While computer vision has become one of the most used technologies across the globe, computer vision models are not immune to threats. One of the reasons for this threat is the underlying lack of robustness of the models. Indrajit Kar, who is the Principal Solution Architect at Accenture, took through a talk at CVDC 2020 on how to make AI more resilient to attack.
As Kar shared, AI has become the new target for attackers, and the instances of manipulation and adversaries have increased dramatically over the last few years. From companies such as Google and Tesla to startups are affected by adversarial attacks.
“While we celebrate advancements in AI, deep neural networks (DNNs)—the algorithms intrinsic to much of AI—have recently been proven to be at risk from attack through seemingly benign inputs. It is possible to fool DNNs by making subtle alterations to input data that often either remain undetected or are overlooked if presented to a human,” he said.
Type Of Adversarial Attacks
Alterations to images that are so small as to remain unnoticed by humans can cause DNNs to misinterpret the image content. As many AI systems take their input from external sources—voice recognition devices or social media upload, for example—this ability to be tricked by adversarial input opens a new, often intriguing, security threat. This has called for an increase in cybersecurity which is coming together to address the crevices in computer vision and machine learning.
One of the ways to deal with this is to not just make AI but a trustworthy AI. A lot of data and data sets available such as medical images, X-rays, pose a security threat. There are also instances of patching the images to obstruct the actual image. Therefore creating trustworthy AI will help models be more robust and less prone to attacks.
Some of the ways of adversarial attacks are:
- Circumventing web filters by perturbed images: These apply mainly to social media providers, online marketplaces with business models that depend on external data. Here alterations such adversarial patches applied to the edge of an image might camouflage the faces from AI.
- Evading fake new detection: It involves attacking the machine learning models which finds duplicates of debunked stories both photo-based and article-based misinformation.
- Adversarial attack on search: It can cause targets to be miss associated with something that could be damaging.
- Camouflage from real-time surveillance: An adversary might aim to avoid facial detection in real-time by the security system and cameras.
- Adversarial attack on autonomous systems
- The DDOS attack, and more…
Attacks can be broadly classified into — location-specific attacks, knowledge-specific and intent-specific attacks, which are further subdivided into:
- Training attack: Aims to increase the number of misclassified samples at test time by injecting a small fraction of carefully designed adversarial samples into training data.
- Inference attack: The attacker manipulates input samples to evade a trained classifier at test or inference time.
- White-box attack: It exploits model-internal information. It assumes complete knowledge of the targeted model, including its parameter values, architecture, training methods and more.
- Black-box attack: Attackers have no knowledge about the model under attack
- Targeted attack: The adversary tries to produce inputs that force the output of the classification model to be a specific target class.
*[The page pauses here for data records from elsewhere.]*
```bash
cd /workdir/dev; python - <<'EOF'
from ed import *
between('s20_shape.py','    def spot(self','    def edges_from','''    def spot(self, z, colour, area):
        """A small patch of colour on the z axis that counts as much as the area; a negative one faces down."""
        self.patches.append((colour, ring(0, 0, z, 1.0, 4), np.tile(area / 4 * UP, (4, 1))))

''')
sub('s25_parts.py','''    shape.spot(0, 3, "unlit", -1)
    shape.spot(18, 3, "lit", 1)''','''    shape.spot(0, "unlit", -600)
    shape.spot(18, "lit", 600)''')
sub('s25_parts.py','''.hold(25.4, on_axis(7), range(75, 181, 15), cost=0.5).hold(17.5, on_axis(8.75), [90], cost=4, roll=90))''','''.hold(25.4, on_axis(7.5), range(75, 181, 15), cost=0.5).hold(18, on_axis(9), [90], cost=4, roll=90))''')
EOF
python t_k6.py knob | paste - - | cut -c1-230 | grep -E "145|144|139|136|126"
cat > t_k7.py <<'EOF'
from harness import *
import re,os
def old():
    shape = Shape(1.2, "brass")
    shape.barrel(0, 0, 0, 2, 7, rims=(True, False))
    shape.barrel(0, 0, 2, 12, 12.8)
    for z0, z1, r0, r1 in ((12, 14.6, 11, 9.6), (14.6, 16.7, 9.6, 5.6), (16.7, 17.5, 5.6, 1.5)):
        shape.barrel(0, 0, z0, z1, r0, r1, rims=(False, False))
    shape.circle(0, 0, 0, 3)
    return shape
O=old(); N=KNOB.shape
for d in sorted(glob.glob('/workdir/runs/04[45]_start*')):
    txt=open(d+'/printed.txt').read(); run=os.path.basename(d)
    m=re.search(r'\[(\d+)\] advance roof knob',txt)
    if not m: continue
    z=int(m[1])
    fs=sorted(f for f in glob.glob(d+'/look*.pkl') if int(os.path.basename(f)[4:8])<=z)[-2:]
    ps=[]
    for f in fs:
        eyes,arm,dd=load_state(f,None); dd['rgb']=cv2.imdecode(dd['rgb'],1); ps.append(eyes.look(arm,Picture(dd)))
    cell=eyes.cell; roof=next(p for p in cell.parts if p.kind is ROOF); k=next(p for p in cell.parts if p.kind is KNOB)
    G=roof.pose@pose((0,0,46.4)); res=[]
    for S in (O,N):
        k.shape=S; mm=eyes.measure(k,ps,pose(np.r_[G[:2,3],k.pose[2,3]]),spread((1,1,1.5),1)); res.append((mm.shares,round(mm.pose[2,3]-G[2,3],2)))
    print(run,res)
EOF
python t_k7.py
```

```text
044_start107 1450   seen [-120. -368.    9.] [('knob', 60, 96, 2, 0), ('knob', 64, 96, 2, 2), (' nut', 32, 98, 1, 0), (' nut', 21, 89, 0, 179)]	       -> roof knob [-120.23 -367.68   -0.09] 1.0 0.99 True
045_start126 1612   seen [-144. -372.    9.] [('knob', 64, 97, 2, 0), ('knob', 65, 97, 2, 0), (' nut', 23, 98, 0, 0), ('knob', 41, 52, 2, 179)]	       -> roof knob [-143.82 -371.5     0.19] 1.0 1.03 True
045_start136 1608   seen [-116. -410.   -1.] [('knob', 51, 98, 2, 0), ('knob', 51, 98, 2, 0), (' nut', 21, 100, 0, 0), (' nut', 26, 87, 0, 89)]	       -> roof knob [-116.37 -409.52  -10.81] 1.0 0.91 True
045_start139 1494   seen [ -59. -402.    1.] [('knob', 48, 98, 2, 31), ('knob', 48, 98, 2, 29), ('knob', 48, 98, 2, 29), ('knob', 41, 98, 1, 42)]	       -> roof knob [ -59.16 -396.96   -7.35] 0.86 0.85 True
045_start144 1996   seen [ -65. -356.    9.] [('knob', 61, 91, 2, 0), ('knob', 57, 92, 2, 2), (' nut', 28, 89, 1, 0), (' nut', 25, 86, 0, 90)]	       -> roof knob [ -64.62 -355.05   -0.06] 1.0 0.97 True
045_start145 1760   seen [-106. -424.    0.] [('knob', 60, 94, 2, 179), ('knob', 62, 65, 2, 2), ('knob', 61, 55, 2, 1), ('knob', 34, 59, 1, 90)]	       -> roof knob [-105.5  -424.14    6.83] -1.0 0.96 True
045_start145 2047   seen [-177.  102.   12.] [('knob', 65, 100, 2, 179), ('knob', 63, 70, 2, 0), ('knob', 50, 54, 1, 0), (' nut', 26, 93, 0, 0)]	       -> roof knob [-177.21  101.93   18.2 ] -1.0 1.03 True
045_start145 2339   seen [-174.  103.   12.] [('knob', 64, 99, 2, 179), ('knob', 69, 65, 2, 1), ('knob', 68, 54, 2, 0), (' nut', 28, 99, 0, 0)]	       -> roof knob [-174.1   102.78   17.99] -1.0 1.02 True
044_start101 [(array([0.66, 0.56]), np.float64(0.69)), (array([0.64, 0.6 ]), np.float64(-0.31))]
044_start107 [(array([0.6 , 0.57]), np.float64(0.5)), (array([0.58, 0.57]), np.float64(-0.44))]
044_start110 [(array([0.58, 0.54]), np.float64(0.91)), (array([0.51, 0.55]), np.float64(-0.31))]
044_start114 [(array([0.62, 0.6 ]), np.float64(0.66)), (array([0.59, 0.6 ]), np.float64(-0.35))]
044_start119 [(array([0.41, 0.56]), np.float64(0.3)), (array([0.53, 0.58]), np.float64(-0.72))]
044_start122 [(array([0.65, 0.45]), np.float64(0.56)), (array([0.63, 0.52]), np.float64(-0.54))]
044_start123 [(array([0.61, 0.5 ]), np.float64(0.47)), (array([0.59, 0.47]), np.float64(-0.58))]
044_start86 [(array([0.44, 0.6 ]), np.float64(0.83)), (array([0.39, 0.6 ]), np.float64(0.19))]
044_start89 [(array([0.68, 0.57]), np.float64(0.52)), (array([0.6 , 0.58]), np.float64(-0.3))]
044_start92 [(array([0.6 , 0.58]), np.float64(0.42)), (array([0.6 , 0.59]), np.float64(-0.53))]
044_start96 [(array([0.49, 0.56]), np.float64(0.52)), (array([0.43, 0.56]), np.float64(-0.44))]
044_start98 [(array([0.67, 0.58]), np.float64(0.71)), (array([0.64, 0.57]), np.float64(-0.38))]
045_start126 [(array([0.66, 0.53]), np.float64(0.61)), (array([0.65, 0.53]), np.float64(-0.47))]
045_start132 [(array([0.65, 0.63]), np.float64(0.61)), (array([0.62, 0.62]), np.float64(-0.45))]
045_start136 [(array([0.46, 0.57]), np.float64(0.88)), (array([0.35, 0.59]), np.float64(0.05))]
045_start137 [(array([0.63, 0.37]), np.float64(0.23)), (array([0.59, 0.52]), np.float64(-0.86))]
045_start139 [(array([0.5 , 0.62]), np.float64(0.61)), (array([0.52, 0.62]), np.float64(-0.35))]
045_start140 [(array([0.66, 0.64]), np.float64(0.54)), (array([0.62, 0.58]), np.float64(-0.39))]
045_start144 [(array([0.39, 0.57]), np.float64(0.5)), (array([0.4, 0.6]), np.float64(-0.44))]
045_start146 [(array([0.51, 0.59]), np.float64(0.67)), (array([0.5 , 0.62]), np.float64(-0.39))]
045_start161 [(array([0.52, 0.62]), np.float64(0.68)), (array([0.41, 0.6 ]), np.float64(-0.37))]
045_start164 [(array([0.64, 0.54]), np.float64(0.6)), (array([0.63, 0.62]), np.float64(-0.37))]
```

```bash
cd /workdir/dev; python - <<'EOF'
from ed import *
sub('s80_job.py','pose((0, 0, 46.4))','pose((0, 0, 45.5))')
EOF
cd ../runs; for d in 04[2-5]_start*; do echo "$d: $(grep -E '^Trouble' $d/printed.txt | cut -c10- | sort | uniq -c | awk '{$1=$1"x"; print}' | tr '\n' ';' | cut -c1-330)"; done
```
- Non-targeted attack: It causes misclassification as opposed to causing classification into a specific incorrect class.
Some of the other types of attacks are made on the auxiliary model, training data extraction model, model extraction attack, model inversion attack, strategically-timed attack, sparse-evasion attack, source-target misclassification attack and more. There may be attacks in the form of input gradient, high dimensions, boundary attacks and more.
How To Made Computer Vision Models More Robust Against Adversarial Inputs
Kar said that making the computer vision model robust is the best way to keep the attacks at bay. While some of the ways such as model hardening which includes steps such as dimensionality reduction, denoise images, dropout and more; image augmentation; shifting and cropping are some of the ways to make model robust these may not always be reliable.
Some of the more effective ways are:
- Adversarial training with perturbation or noise: It reduces classification errors
- Gradient masking: It denies the attacker access to the useful gradient
- Input regularisation: It can be used to avoid large gradients on the inputs that make networks vulnerable to attacks
- Defence distillation: It is an adversarial training technique where the target model is used to train a smaller model that exhibits a smoother output surface.
- Ensemble adversarial learning: Multiple classifiers are trained together and combined to improve robustness
- Feature squeezing: This reduces the search space available to an adversary by coalescing samples that correspond to many different feature vectors in the original space into a single sample.
Kar shared that apart from this, one of the most effective ways that companies are following nowadays is to have a Blue team and a Red team. While the Red team creates adversarial attacks by trying various methods to find crevices in the model, the Blue team comes up with the defence strategies on how to overcome these attacks. “It is a continuous process, and companies must adapt it to make their computer vision models more robust and safe from adversarial attacks,” he said on a concluding note.